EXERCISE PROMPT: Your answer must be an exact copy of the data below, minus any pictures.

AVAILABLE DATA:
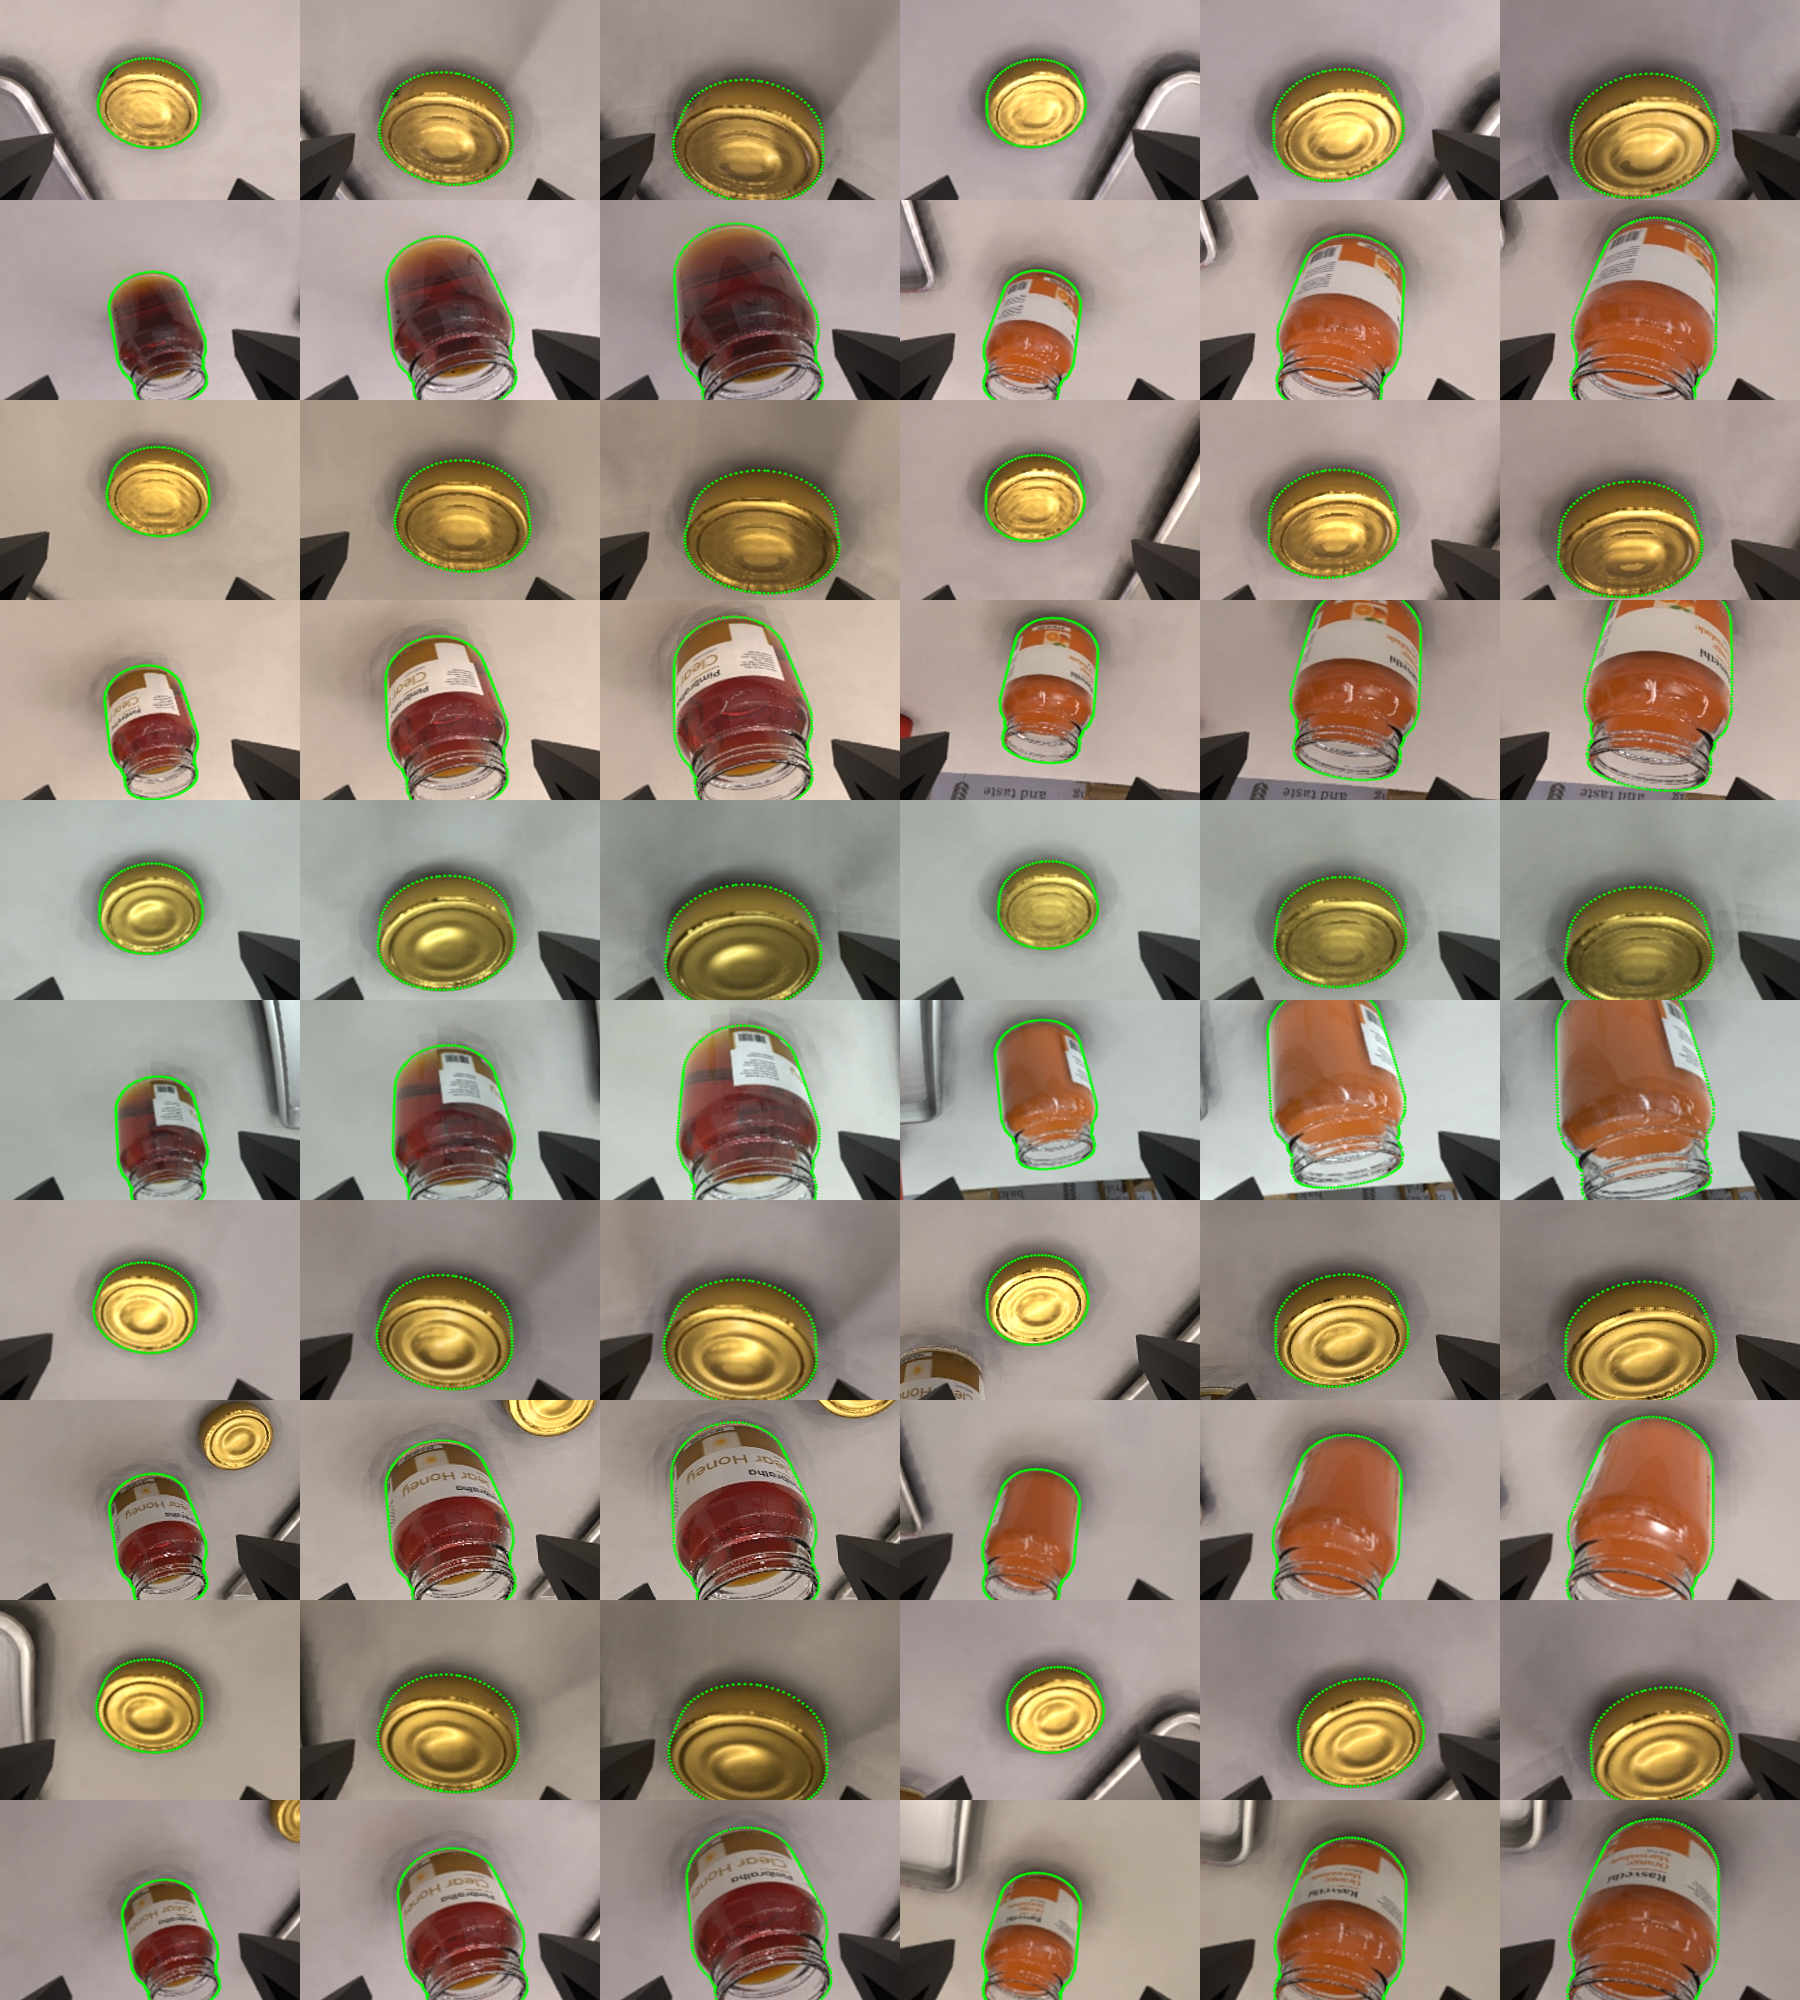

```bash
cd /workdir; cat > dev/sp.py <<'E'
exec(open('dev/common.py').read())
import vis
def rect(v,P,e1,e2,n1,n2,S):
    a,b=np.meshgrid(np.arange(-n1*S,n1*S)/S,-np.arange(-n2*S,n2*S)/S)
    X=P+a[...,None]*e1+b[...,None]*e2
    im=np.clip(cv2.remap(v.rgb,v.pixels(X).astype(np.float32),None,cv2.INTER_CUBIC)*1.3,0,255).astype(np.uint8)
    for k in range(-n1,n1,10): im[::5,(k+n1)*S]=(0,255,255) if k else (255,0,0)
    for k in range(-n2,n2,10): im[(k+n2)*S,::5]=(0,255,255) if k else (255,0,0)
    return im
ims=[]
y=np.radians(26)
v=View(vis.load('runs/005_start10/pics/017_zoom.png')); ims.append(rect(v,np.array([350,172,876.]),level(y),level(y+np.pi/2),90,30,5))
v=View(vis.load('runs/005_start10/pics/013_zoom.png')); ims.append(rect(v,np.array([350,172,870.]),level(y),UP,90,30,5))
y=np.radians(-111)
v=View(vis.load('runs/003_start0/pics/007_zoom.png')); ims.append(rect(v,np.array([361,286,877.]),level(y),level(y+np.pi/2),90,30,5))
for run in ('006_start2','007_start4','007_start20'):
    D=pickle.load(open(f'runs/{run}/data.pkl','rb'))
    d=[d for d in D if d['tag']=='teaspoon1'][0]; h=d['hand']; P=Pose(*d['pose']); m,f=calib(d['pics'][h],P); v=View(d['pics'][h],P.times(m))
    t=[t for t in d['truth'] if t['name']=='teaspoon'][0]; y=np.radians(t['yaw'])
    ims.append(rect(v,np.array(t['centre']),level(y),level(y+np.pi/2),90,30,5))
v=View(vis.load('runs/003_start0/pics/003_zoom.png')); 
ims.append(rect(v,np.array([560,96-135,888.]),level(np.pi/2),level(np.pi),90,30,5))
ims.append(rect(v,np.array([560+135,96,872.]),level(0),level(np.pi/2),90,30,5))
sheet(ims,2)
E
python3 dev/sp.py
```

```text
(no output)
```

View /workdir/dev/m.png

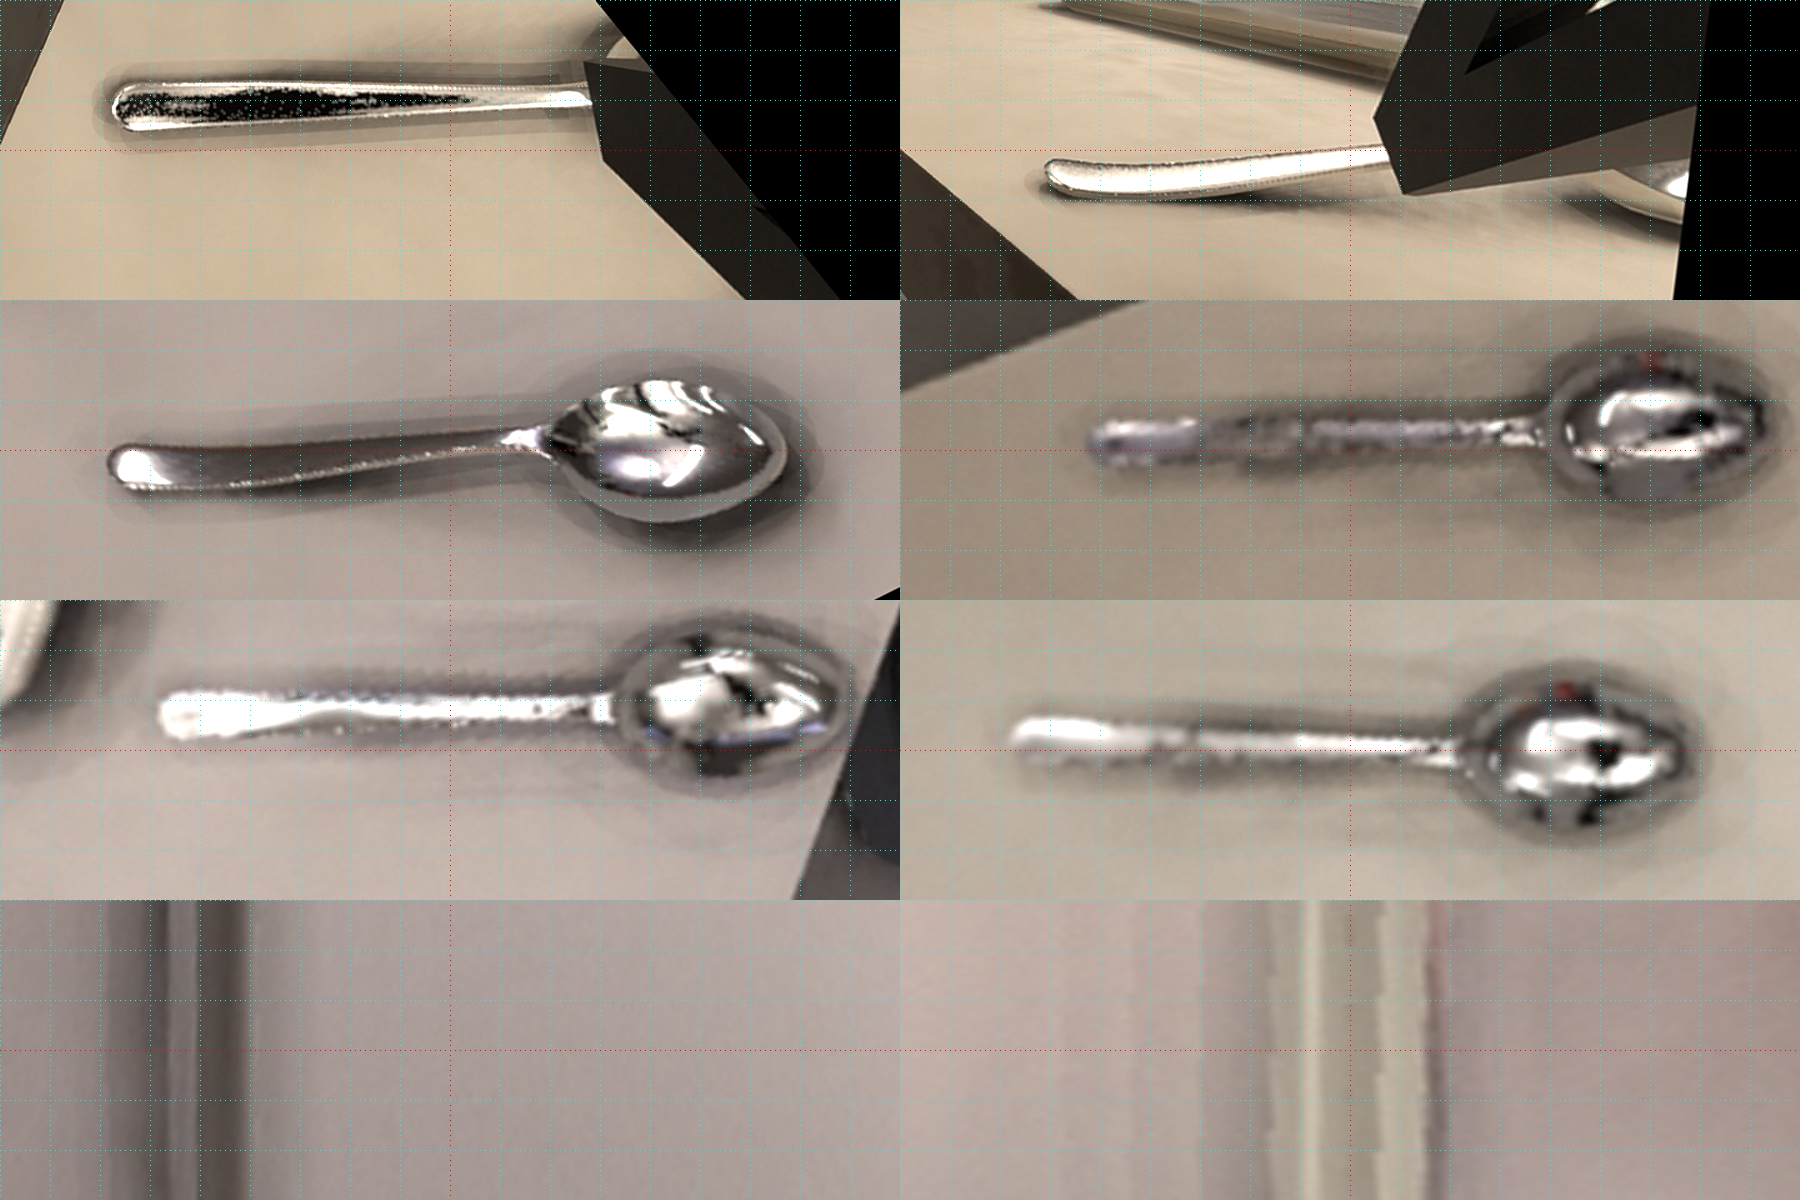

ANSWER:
```bash
cd /workdir; cat > dev/sp.py <<'E'
exec(open('dev/common.py').read())
import vis
def rect(v,P,e1,e2,n1,n2,S):
    a,b=np.meshgrid(np.arange(-n1*S,n1*S)/S,-np.arange(-n2*S,n2*S)/S)
    X=P+a[...,None]*e1+b[...,None]*e2
    im=np.clip(cv2.remap(v.rgb,v.pixels(X).astype(np.float32),None,cv2.INTER_CUBIC)*1.3,0,255).astype(np.uint8)
    for k in range(-n1,n1,10): im[::5,(k+n1)*S]=(0,255,255) if k else (255,0,0)
    for k in range(-n2,n2,10): im[(k+n2)*S,::5]=(0,255,255) if k else (255,0,0)
    return im
ims=[]
y=np.radians(26)
v=View(vis.load('runs/005_start10/pics/017_zoom.png')); ims.append(rect(v,np.array([350,172,876.]),level(y),level(y+np.pi/2),90,30,5))
v=View(vis.load('runs/005_start10/pics/013_zoom.png')); ims.append(rect(v,np.array([350,172,870.]),level(y),UP,90,30,5))
y=np.radians(-111)
v=View(vis.load('runs/003_start0/pics/007_zoom.png')); ims.append(rect(v,np.array([361,286,877.]),level(y),level(y+np.pi/2),90,30,5))
for run in ('006_start2','007_start4','007_start20'):
    D=pickle.load(open(f'runs/{run}/data.pkl','rb'))
    d=[d for d in D if d['tag']=='teaspoon1'][0]; h=d['hand']; P=Pose(*d['pose']); m,f=calib(d['pics'][h],P); v=View(d['pics'][h],P.times(m))
    t=[t for t in d['truth'] if t['name']=='teaspoon'][0]; y=np.radians(t['yaw'])
    ims.append(rect(v,np.array(t['centre']),level(y),level(y+np.pi/2),90,30,5))
v=View(vis.load('runs/003_start0/pics/003_zoom.png')); 
ims.append(rect(v,np.array([560,96-135,888.]),level(np.pi/2),level(np.pi),90,30,5))
ims.append(rect(v,np.array([560+135,96,872.]),level(0),level(np.pi/2),90,30,5))
sheet(ims,2)
E
python3 dev/sp.py
```

```text
(no output)
```

View /workdir/dev/m.png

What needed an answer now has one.